Wednesday, November 11, 2015
Exhibit Hall 1 (Salt Palace Convention Center)
Jeremy Hartvigsen, Chemical Engineer, Missouri University of Science and Technology, Rolla, MO and Joseph D. Smith, Chemical and Biochemical Engineering, Missouri University of Science and Technology, Rolla, MO

The utilization of renewable energy and finding ways to store it in valuable products is increasingly important. Energy systems which harvest CO2 and use the excess electricity for the the production of syn gas for Fischer Tropsch synthesis are sensitive to oil price volatility. Diversification of products helps to shield the integrated system from price volatility. We explored diversification through energy storage and alternate products using solid oxide electrolyte to synthesize methane and ethylene in addition to syngas. An additional benefit of the synthesis of ethylene is better long term carbon sequestration as the carbon embodied in the ethylene frequently ends up in plastics.   In contrast, FT synthesis results in liquid fuel production which is then used as fuel leading to only a carbon neutral use of energy instead of a carbon negative use of excess renewable energy.

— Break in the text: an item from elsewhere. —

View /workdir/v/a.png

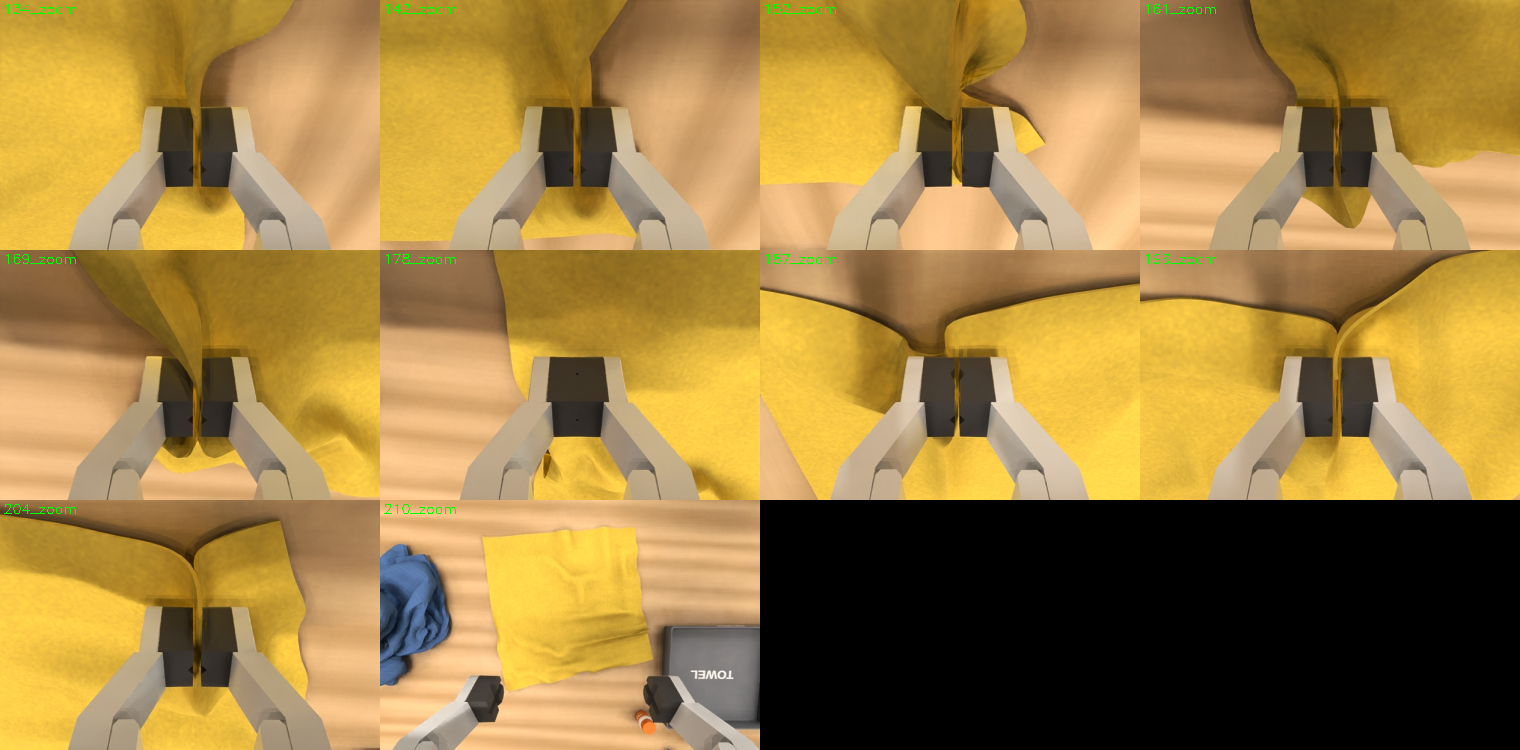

The production of methane and oxidative coupling of methane in situ with the high temperature electrolysis of steam and carbon dioxide results in a synergy that lowers the overall energy use by the electrochemical cell. This occurs because both methanation and oxidative coupling of methane are exothermic and can therefore supply some of the energy necessary to the overall reaction and lower the thermoneutral voltage of the cell. It is also well known that perovskite materials are active oxidative coupling catalysts and fuel cell materials are designed to prevent many of the challenges associated with high temperature catalytic reactions of hydrocarbons. The enhanced economics of in-situ methane and ethylene generation in combination with standard syn-gas to FT are discussed. We will show the optimized ethylene production rates for a 1kW high temperature electrolyzer.